С повествовательной стороны мы имеем перед собой исходную пьесу, где абсолютно доминирует голос Просперо, сращивающий авторский голос и многоголосье персонажей. В оригинальном произведении Просперо тоже обладает абсолютным превосходством реплик перед другими персонажами; сильно отставая, на втором месте идет Калибан. Такое положение гласа Просперо органично накладывается на волшебный характер персонажа. Обыкновенно магия сопряжена с речью, его слог заколдовывает кадр, наполняя содержанием и по принципу удвоения погружая в каждый эпизод как героев, так и реципиента. Манера изложения событий сосредотачивает наше внимание на почти главном персонаже, обладателе первенства в числе слов относительно прочих персонажей – на Просперо, а вместе с ним – на его книгах, делая его демиургом, выстраивающем логос сцен и их сообразования.

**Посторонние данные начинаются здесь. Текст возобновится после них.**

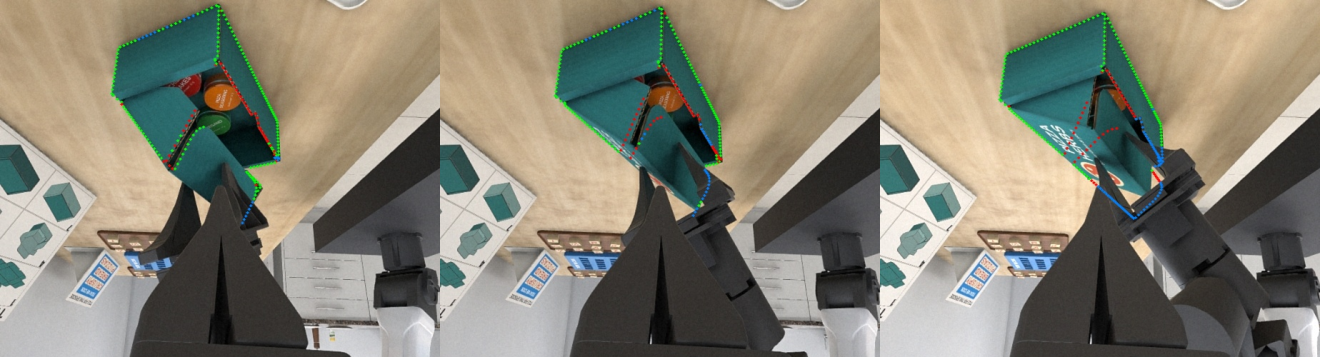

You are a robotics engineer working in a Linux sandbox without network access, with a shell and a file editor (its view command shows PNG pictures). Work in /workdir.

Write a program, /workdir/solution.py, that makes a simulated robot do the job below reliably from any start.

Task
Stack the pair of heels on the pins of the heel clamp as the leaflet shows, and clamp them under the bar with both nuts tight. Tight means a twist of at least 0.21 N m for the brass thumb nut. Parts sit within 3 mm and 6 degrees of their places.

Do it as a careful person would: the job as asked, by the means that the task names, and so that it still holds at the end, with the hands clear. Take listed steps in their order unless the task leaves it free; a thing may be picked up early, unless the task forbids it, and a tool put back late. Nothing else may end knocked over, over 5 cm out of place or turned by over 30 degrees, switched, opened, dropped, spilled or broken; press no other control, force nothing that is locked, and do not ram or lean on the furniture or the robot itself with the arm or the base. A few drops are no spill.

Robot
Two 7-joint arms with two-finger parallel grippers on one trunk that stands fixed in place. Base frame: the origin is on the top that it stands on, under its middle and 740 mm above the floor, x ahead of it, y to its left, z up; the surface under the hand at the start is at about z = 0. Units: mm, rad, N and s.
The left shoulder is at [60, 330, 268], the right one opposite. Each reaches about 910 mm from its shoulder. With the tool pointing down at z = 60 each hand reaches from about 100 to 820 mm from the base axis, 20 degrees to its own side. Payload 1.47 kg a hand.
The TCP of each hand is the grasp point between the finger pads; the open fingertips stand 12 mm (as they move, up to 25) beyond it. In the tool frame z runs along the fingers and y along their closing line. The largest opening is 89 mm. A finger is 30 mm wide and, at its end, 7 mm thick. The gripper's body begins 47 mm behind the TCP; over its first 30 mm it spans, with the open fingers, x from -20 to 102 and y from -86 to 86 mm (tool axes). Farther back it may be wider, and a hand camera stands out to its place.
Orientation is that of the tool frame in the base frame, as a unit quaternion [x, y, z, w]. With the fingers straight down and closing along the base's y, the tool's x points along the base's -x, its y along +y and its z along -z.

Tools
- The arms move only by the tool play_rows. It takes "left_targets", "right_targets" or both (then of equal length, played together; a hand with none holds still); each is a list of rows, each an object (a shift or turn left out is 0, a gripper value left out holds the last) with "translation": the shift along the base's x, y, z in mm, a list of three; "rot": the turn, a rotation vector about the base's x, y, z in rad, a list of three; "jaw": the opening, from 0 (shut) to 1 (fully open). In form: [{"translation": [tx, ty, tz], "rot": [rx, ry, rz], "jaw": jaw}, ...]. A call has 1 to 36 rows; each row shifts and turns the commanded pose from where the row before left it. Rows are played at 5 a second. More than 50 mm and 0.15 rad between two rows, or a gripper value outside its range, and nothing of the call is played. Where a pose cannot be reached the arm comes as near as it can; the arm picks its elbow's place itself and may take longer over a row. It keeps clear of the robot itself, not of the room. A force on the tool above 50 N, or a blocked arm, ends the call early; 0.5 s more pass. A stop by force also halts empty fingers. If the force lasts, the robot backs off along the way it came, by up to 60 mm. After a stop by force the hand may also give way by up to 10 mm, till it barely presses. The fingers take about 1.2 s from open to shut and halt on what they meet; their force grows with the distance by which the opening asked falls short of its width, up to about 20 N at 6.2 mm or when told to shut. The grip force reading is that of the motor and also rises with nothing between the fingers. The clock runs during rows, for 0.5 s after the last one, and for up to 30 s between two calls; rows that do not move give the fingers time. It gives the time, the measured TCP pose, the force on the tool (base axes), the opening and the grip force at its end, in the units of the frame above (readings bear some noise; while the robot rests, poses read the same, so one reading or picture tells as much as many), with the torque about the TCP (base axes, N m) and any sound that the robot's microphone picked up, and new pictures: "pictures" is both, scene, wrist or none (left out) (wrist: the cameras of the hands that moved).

Таким образом, Гринуэй изящно и находчиво комментирует оригинальную пьесу, меняя орбиты персонажей и элементов “Бури”. Язык кинематографа оказывается подходящим инструментом в этой авантюре. Мы получаем несколько пластов смыслов: визуальный, контекстуальный смысловой и событийный. Последняя пара работает в согласии, объединяясь и не топя друг друга в пространстве визуального, поддерживая гипнагогическое состояние действия, лежащего между сном и явью, его иллюзорный характер, удваивающий художественную или вымышленную сущность произведения. Это позволяет зрителю оставаться зрителем или исполнить роль читателя, в каждом из амплуа оставляя возможность как просто насладиться действием кино, так и погрузиться в археологию образом, собирающихся в мир Шекспира, писавшего свою пьесу.